During his fourth annual State of the State address before the General Assembly, Tennessee Gov. Bill Haslam introduced the “Tennessee Promise.”
The historic proposal commits to providing on a continuing basis two years of community college or a college of applied technology (TCAT) absolutely free of tuition and fees to graduating high school seniors.
“Through the Tennessee Promise, we are fighting the rising cost of higher education, and we are raising our expectations as a state,” Haslam said. “We are committed to making a clear statement to families that education beyond high school is a priority in the state of Tennessee.”
After graduating from a community college, if students choose to attend a four-year school, the state’s transfer pathways program makes it possible for those students to start as a junior. By getting their first two years free, the cost of a four-year degree would be cut in half.
“This is a bold promise,” Haslam continued. “It is a promise that will speak volumes to current and prospective employers. It is a promise that will make a real difference for generations of Tennesseans, and it is a promise that we have the ability to make. Net cost to the state, zero. Net impact on our future, priceless.”
To make the Tennessee Promise sustainable over time, the governor proposed transferring lottery reserve funds to create an endowment, with the goal of strategically redirecting existing resources. He recommended leaving $110 million in the lottery reserve fund to ensure there is a healthy balance moving forward.
The Tennessee Promise is part of Haslam’s “Drive to 55” initiative aimed at increasing the number of Tennesseans with a certificate or degree beyond high school. In 11 years, 55 percent of Tennesseans will need a certificate or degree to get a job, but today, only 32 percent of Tennesseans qualify.
Other Drive to 55 efforts this year include:
Statewide expansion of the Seamless Alignment of Integrated Learning (SAILS) program to eliminate the need for remedial math courses for students entering college with $2.6 million in the proposed budget. Currently, 70 percent of high school graduates need remedial classes before they are able to take a college level course.
Offering one dual enrollment course to high school students at no cost with discounted courses available after that. Dual enrollment allows high school students to take college credit courses, and there is a 94 percent probability that those students will go on to college.
Expansion of the Degree Compass program that predicts the subjects and majors in which students will be most successful with $300,000 in the proposed budget. The program was pioneered at Austin Peay University and is modeled after companies like Netflix, Amazon and Pandora that tailor their recommendations to what their customers are looking for.

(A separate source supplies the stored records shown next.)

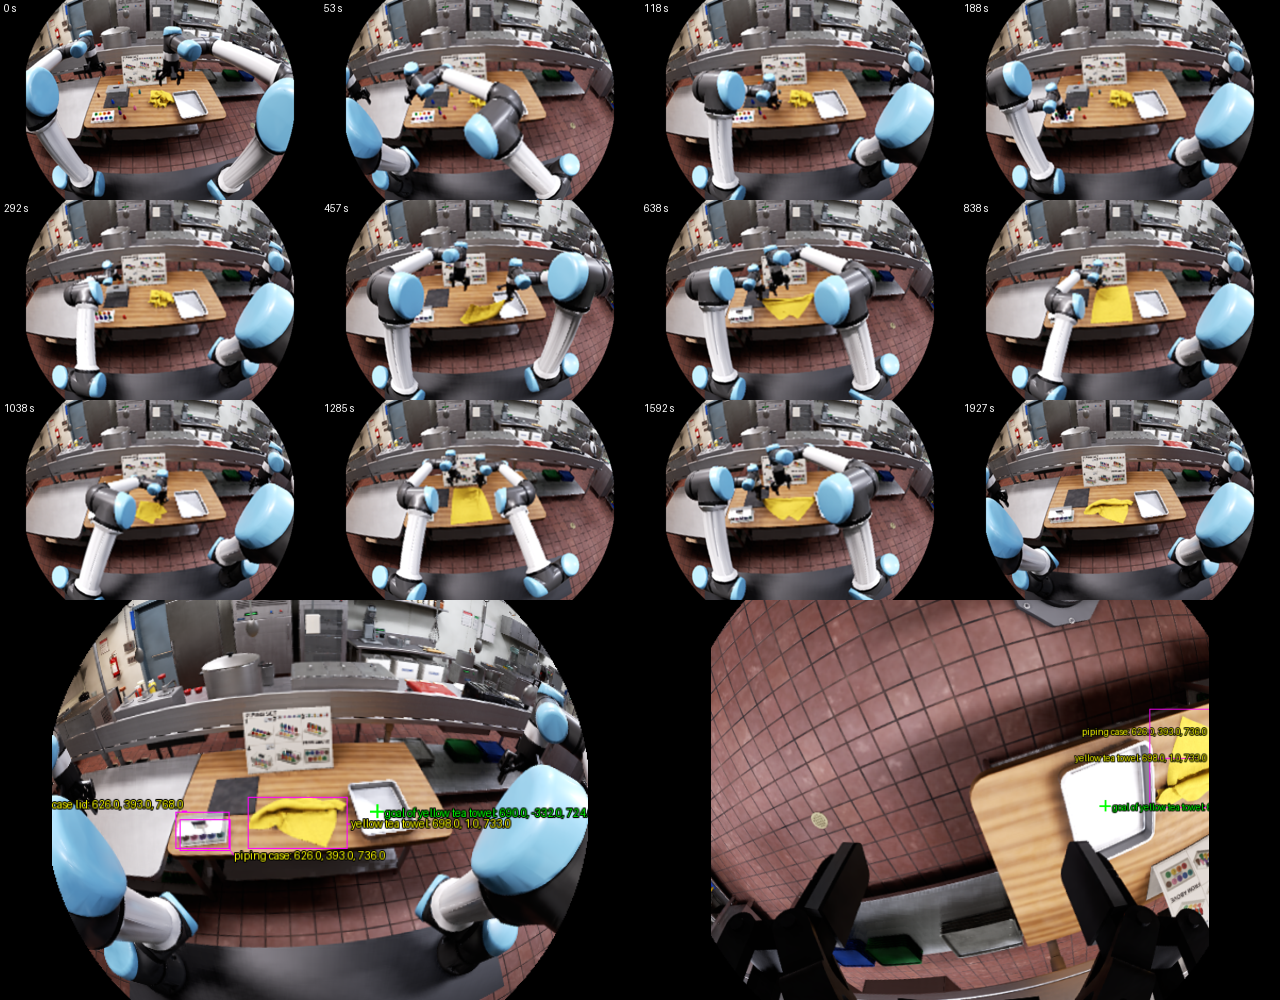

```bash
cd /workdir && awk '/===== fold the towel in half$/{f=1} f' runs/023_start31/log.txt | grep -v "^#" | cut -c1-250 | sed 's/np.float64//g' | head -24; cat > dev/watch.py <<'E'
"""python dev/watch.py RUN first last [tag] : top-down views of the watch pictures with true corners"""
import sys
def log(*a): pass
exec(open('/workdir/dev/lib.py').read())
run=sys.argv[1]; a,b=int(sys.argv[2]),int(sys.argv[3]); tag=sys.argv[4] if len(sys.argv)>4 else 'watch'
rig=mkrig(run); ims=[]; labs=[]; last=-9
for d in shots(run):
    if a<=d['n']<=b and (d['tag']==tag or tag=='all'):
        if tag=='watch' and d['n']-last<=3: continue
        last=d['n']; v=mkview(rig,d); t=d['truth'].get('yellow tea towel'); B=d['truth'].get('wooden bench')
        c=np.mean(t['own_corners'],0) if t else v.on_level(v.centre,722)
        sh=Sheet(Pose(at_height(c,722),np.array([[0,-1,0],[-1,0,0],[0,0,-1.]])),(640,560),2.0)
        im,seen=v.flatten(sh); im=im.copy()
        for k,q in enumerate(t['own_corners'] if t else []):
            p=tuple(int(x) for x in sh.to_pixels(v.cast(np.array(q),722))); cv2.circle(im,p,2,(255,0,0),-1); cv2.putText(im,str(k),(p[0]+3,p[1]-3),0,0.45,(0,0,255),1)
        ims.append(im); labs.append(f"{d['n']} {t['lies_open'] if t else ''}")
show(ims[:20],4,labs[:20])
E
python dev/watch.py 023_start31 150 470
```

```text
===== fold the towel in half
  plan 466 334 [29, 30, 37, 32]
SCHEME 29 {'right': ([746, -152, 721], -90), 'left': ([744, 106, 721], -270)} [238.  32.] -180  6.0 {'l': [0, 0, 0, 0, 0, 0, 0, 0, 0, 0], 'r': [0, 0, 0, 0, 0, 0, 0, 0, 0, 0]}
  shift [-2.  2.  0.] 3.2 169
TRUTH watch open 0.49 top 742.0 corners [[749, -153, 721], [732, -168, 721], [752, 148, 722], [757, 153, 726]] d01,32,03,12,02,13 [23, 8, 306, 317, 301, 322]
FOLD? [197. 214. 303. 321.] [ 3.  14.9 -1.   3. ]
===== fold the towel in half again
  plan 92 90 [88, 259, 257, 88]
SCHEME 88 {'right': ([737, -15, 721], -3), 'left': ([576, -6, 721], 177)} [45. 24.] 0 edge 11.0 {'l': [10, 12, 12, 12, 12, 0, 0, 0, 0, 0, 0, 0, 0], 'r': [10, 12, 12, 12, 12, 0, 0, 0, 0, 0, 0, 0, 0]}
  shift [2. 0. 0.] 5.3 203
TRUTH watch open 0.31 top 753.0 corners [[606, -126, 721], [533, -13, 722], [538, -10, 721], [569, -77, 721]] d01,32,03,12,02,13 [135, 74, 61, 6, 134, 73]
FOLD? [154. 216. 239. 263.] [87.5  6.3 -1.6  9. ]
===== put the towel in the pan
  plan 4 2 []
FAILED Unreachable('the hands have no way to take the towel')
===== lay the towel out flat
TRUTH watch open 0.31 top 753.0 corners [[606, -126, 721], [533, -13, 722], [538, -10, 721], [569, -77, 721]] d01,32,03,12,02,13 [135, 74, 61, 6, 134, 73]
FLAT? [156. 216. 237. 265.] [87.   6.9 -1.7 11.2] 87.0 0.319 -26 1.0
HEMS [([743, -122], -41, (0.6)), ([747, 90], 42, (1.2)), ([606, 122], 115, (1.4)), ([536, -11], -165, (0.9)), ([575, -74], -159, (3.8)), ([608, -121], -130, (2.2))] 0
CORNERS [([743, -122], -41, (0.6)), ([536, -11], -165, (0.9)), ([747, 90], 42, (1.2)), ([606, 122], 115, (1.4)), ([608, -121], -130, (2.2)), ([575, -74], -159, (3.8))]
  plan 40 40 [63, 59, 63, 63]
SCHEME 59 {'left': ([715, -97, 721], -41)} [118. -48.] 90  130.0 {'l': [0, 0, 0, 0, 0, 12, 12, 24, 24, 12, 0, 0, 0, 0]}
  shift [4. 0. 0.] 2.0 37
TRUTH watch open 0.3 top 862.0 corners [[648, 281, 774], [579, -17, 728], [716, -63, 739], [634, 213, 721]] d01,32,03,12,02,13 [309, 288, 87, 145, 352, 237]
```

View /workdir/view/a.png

Creation of an Adult Student Data System to help state colleges and universities – both public and private – do a better job of identifying and recruiting adults that are most likely to return to college and complete their degree with $300,000 in the proposed budget. There are nearly one million Tennesseans that have some college credit but haven’t earned a certificate or degree.
Appointment of a new Director of Workforce Alignment that will work with state departments and local officials.
Workforce alignment grants to local communities that have strategic plans in place to connect education institutions with employers with a focus on closing the skills gaps in their area with $10 million in the proposed budget.
Changing the Tennessee Education Lottery Scholarship allotment to incentivize completion by raising the scholarship for two-year schools from $2,000 to $3,000 and shifting the scholarship for four-year schools from $4,000 to $3,000 the first two years and $5,000 the last two years.
As part of the address, the governor also discussed his budget proposal for FY 2014-2015. “This year’s budget is a conservative one,” Haslam said. “Revenue collections over the past several months have not met projections, and our budget reflects that reality. In Tennessee, education is a top priority, and this budget reflects that.”
Highlights of capital investments to support higher education include:
$13 million to fund the Complete College Outcomes Formula;
$63 million to fund capital maintenance projects at institutions across the state;
$36.7 million to fund a new Williamson County campus for Columbia State Community College;
$28.7 million to fund a new classroom building at Volunteer State Community College.
Notable K-12 investments include:
$63 million to increase teacher salaries as part of the governor’s ongoing effort to make Tennessee the fastest improving state in terms of paying teachers more;
$48.6 million dollars to fully fund the BEP formula.
Other budget highlights include:
$1.7 million to fund a new statewide residential drug court in Middle Tennessee;
$6.4 million to fund new child protective services and case manager positions as well as other critical children’s services including foster care and adoption assistance;
$7 million increase for the Department of Intellectual and Developmental Disabilities to care for some of the state’s most vulnerable citizens;
A one percent pay raise for state employees;
$40.3 million to the Rainy Day Fund bringing it to $496 million on June 30, 2015;
$61 million in Fast Track Infrastructure and Job Training assistance;
$6 million for a statewide tourism fund to support the work of the tourism commission.